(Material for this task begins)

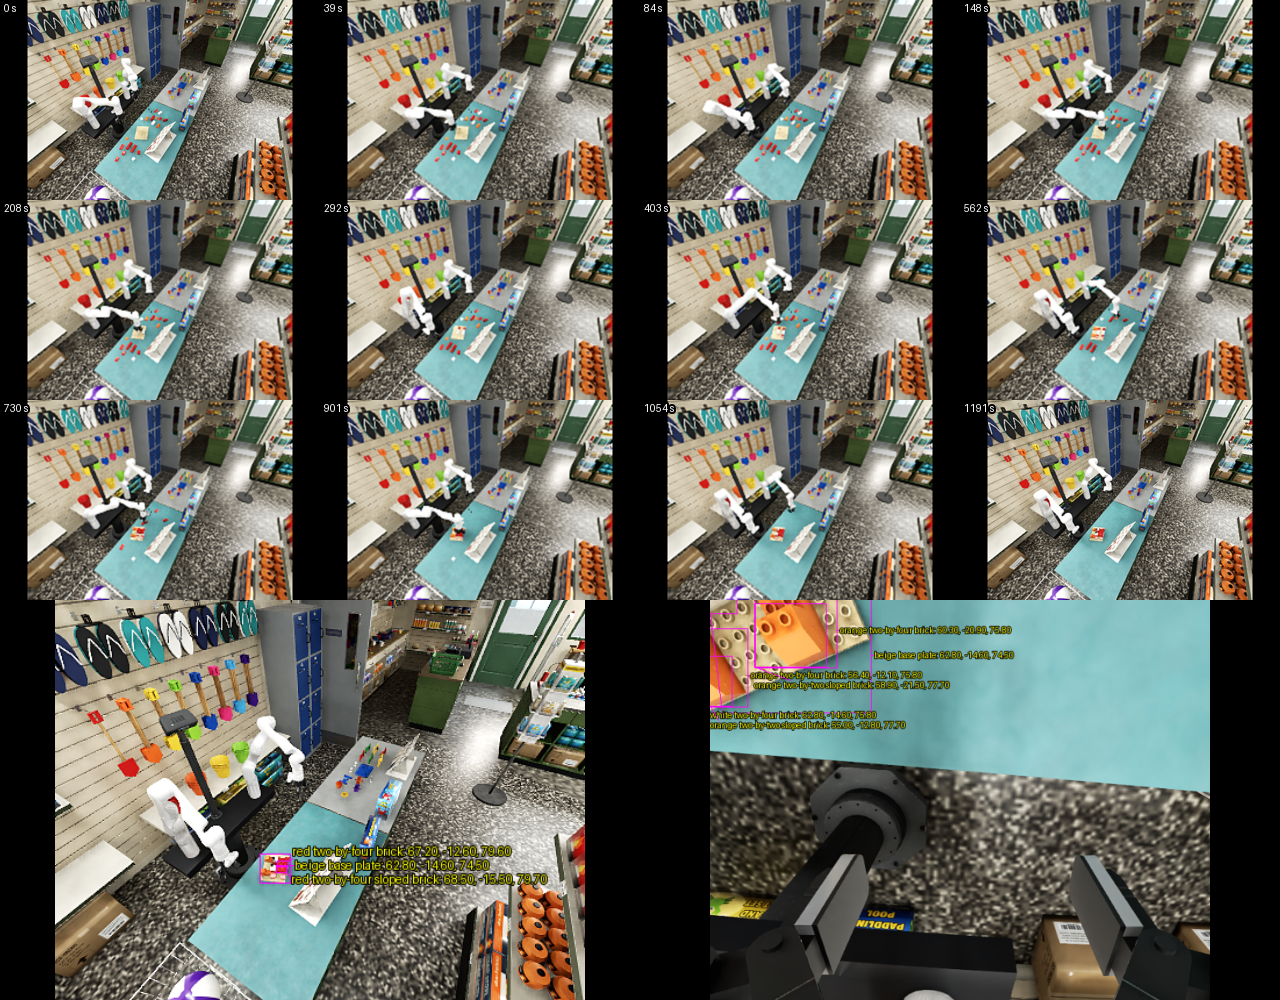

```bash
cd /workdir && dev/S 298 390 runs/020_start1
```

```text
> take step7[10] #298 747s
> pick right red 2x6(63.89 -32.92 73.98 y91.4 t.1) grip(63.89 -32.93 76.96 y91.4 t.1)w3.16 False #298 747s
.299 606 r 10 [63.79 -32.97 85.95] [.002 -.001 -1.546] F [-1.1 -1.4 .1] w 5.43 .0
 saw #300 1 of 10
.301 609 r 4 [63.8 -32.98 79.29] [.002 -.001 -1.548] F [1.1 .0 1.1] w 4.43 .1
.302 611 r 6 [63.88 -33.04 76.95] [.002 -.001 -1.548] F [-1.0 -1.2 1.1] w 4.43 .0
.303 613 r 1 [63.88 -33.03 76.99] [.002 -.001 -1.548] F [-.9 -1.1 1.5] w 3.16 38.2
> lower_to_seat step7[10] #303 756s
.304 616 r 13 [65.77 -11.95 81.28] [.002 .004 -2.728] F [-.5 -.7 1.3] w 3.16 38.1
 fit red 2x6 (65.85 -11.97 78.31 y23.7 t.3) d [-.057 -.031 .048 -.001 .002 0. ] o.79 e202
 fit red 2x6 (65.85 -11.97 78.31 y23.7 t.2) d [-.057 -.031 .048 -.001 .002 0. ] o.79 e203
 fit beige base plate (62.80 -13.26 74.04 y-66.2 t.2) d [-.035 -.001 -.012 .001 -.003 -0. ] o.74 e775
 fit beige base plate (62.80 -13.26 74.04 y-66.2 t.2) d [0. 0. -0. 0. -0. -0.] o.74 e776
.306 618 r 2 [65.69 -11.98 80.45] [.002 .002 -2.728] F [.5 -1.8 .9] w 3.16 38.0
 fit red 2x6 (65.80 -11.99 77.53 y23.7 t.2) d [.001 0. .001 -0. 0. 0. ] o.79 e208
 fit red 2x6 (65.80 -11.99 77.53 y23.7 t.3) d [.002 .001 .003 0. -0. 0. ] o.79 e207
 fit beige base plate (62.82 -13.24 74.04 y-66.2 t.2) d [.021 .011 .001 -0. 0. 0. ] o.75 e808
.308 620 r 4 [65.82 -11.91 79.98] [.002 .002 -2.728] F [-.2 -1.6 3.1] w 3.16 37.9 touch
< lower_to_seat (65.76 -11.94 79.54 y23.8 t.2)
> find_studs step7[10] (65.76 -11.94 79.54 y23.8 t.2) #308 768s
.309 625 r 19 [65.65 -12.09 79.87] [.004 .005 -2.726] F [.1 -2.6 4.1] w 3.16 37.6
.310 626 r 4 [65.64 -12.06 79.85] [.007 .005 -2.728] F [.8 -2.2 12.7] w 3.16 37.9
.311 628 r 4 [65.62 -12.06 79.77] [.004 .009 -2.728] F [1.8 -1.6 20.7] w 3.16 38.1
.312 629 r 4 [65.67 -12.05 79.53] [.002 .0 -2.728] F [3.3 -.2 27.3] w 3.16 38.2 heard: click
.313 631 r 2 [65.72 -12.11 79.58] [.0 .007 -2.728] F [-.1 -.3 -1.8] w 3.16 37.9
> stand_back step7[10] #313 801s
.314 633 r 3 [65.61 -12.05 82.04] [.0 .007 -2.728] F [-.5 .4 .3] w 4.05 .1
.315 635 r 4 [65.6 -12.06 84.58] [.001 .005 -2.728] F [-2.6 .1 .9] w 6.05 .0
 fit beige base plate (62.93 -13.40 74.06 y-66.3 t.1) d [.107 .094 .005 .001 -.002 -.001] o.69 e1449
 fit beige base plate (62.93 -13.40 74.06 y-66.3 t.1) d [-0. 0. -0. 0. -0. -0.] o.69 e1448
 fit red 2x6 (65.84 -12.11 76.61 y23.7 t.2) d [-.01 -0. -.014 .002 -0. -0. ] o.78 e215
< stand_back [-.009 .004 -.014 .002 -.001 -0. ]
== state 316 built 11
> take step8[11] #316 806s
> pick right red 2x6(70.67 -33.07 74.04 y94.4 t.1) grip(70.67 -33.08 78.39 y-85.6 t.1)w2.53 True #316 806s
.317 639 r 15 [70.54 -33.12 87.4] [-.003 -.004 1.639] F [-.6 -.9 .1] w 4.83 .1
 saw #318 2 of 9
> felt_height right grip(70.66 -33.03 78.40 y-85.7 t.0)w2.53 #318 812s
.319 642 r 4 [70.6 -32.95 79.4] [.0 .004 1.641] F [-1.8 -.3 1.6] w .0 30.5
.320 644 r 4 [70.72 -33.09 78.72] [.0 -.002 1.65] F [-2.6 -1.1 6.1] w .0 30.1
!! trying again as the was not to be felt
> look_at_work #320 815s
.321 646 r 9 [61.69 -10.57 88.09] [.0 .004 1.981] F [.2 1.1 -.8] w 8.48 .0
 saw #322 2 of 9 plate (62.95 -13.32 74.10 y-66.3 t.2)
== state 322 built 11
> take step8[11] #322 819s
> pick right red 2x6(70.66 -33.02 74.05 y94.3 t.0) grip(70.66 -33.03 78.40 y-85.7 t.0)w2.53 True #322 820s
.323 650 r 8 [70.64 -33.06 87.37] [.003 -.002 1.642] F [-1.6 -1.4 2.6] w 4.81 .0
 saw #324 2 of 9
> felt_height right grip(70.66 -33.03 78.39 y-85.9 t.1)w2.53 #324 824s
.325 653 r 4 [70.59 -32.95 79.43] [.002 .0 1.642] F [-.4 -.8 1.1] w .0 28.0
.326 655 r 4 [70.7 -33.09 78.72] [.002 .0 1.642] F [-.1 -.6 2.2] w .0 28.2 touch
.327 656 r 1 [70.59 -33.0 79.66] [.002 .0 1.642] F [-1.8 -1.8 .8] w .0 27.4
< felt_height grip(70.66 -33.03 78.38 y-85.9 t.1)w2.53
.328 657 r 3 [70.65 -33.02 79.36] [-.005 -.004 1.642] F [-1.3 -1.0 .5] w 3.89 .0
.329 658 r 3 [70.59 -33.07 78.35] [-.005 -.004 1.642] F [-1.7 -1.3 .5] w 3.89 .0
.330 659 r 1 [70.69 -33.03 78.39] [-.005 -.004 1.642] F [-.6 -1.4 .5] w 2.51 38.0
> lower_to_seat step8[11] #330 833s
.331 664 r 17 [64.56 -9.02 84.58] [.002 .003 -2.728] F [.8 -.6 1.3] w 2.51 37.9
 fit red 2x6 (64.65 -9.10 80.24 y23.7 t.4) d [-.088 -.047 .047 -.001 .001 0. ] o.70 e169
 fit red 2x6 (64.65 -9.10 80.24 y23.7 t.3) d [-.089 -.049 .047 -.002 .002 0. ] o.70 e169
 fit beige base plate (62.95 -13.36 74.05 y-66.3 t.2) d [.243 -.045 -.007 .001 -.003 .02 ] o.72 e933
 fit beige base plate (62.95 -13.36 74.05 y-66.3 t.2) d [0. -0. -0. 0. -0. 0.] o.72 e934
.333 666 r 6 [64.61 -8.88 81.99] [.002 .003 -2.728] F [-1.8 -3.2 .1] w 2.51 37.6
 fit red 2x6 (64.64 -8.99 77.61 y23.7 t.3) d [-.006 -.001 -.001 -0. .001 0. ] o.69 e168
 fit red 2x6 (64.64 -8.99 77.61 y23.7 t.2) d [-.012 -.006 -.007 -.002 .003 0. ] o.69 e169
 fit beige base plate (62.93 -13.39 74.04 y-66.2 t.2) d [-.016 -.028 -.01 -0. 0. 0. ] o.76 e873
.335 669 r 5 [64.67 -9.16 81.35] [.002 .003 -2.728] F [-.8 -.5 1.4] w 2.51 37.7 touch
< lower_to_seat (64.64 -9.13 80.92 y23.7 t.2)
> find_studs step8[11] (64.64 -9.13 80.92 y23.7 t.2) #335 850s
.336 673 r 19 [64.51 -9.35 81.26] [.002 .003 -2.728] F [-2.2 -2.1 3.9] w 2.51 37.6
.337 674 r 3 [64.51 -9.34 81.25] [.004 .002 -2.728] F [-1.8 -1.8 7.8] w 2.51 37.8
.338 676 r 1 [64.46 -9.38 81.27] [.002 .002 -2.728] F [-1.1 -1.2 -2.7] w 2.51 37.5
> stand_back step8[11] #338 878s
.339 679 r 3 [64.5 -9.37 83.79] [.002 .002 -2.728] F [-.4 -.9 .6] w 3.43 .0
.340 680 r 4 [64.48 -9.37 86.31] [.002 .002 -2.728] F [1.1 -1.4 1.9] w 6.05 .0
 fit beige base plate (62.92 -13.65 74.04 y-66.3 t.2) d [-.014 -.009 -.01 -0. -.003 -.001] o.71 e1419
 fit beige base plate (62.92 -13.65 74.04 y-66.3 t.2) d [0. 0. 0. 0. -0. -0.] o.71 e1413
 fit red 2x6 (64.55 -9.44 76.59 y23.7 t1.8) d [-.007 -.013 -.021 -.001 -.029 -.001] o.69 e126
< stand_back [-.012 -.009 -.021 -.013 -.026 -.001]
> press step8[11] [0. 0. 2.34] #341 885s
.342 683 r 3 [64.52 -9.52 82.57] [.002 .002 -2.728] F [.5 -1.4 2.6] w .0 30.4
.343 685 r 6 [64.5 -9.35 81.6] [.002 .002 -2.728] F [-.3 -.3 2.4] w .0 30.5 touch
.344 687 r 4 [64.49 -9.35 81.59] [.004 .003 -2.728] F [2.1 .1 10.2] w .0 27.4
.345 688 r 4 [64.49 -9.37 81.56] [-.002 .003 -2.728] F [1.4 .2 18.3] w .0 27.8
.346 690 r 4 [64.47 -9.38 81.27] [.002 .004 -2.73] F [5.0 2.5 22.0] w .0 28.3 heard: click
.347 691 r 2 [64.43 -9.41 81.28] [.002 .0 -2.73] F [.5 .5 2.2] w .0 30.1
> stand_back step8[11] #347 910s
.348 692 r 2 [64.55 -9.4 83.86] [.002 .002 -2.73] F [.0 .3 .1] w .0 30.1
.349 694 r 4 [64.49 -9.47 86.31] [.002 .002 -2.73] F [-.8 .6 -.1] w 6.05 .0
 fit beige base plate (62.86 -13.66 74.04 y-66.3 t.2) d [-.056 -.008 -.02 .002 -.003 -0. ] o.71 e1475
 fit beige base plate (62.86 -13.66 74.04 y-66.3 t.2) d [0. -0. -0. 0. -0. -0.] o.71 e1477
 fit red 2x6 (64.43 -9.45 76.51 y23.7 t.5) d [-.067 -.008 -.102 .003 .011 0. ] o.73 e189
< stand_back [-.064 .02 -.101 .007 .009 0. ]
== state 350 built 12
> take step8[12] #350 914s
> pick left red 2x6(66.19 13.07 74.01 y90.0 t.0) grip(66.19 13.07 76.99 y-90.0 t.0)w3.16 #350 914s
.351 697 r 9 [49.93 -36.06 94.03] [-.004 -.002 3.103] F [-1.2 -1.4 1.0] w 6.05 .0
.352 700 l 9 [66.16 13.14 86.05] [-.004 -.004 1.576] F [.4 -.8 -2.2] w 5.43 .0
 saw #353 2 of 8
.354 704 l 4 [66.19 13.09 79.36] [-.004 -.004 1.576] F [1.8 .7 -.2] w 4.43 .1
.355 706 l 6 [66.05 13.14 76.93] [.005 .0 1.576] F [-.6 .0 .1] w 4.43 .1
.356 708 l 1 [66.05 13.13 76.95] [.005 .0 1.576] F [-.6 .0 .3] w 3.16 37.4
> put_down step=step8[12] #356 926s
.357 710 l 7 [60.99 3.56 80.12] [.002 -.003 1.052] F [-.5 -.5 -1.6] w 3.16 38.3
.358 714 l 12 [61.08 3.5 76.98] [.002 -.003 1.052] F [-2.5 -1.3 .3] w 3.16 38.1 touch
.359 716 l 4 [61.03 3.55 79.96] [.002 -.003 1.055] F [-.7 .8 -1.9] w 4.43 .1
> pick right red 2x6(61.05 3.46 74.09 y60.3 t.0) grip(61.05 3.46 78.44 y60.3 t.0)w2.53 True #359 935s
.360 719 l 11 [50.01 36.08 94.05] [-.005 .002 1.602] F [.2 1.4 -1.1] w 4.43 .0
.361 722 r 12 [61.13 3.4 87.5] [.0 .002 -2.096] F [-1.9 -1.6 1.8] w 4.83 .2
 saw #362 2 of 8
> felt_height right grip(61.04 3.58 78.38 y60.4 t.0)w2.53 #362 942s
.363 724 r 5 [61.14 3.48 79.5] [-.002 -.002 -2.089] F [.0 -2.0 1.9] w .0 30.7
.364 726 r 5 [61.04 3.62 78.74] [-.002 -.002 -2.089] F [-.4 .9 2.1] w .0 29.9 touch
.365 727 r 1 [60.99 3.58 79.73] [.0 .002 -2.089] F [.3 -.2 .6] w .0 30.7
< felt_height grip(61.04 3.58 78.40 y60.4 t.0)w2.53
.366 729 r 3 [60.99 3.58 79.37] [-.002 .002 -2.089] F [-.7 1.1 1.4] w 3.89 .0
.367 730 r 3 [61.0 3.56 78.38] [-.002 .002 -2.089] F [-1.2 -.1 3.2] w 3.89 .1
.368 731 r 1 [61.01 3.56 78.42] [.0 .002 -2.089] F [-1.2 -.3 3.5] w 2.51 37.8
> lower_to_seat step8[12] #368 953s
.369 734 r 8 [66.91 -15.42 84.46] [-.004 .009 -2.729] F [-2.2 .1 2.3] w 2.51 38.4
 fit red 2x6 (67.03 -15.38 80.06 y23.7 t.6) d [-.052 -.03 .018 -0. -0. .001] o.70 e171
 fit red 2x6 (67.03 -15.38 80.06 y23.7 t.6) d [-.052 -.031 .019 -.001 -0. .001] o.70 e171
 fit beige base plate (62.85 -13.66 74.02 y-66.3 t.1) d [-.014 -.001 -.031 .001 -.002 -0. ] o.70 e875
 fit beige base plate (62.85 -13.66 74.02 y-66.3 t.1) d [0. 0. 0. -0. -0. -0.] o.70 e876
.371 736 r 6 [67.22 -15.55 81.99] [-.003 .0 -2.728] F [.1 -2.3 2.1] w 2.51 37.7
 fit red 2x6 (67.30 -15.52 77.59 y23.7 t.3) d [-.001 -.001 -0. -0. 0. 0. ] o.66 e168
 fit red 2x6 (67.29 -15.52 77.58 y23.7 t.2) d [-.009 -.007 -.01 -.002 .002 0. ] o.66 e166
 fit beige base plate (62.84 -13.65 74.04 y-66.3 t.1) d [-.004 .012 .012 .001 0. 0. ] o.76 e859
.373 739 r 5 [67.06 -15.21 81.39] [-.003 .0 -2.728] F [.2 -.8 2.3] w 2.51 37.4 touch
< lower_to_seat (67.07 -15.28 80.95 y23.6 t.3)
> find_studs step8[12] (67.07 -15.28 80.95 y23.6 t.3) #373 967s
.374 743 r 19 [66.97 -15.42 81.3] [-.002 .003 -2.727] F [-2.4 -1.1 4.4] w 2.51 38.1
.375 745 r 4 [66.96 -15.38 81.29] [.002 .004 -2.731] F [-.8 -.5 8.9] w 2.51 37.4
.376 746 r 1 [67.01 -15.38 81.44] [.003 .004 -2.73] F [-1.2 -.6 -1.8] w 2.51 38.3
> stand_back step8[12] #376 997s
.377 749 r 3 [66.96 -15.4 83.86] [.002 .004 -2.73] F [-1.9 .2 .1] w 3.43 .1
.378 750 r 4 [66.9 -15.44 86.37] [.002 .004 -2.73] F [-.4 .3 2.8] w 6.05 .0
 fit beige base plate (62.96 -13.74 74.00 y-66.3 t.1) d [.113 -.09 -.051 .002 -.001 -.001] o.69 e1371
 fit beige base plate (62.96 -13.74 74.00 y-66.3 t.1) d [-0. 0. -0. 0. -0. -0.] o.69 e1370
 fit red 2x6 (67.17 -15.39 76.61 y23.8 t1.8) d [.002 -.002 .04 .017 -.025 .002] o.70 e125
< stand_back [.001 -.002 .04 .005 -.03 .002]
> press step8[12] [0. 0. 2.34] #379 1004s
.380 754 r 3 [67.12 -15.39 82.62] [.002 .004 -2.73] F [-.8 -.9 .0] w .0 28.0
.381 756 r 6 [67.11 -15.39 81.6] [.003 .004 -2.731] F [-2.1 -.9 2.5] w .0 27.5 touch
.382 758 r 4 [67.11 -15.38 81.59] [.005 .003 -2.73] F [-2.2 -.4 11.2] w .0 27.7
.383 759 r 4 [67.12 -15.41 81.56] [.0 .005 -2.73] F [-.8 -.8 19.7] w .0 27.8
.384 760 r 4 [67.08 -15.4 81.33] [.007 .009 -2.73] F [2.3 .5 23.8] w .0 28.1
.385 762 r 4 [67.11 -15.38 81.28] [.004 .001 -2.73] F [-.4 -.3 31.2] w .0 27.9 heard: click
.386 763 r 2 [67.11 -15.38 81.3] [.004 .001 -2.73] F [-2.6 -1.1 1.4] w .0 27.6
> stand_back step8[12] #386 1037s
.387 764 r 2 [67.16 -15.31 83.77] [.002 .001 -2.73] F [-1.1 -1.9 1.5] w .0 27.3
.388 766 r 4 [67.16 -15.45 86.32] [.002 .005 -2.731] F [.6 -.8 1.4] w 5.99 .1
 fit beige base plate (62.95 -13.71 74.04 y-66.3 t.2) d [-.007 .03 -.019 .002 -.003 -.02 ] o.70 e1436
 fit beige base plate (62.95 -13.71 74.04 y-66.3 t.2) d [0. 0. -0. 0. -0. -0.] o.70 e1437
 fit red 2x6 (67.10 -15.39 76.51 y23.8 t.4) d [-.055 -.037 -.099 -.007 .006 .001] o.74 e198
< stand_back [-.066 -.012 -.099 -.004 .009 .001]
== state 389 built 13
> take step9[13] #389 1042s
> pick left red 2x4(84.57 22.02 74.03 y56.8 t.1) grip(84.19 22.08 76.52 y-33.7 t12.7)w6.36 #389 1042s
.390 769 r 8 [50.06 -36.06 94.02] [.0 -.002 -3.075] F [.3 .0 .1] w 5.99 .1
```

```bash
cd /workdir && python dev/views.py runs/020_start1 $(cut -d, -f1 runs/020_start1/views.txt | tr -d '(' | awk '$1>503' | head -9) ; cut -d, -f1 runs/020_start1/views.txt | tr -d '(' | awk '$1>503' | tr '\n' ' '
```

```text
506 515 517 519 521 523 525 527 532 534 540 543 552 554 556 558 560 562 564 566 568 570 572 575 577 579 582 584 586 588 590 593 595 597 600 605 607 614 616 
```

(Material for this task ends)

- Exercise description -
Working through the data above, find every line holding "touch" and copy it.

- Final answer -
.308 620 r 4 [65.82 -11.91 79.98] [.002 .002 -2.728] F [-.2 -1.6 3.1] w 3.16 37.9 touch
.326 655 r 4 [70.7 -33.09 78.72] [.002 .0 1.642] F [-.1 -.6 2.2] w .0 28.2 touch
.335 669 r 5 [64.67 -9.16 81.35] [.002 .003 -2.728] F [-.8 -.5 1.4] w 2.51 37.7 touch
.343 685 r 6 [64.5 -9.35 81.6] [.002 .002 -2.728] F [-.3 -.3 2.4] w .0 30.5 touch
.358 714 l 12 [61.08 3.5 76.98] [.002 -.003 1.052] F [-2.5 -1.3 .3] w 3.16 38.1 touch
.364 726 r 5 [61.04 3.62 78.74] [-.002 -.002 -2.089] F [-.4 .9 2.1] w .0 29.9 touch
.373 739 r 5 [67.06 -15.21 81.39] [-.003 .0 -2.728] F [.2 -.8 2.3] w 2.51 37.4 touch
.381 756 r 6 [67.11 -15.39 81.6] [.003 .004 -2.731] F [-2.1 -.9 2.5] w .0 27.5 touch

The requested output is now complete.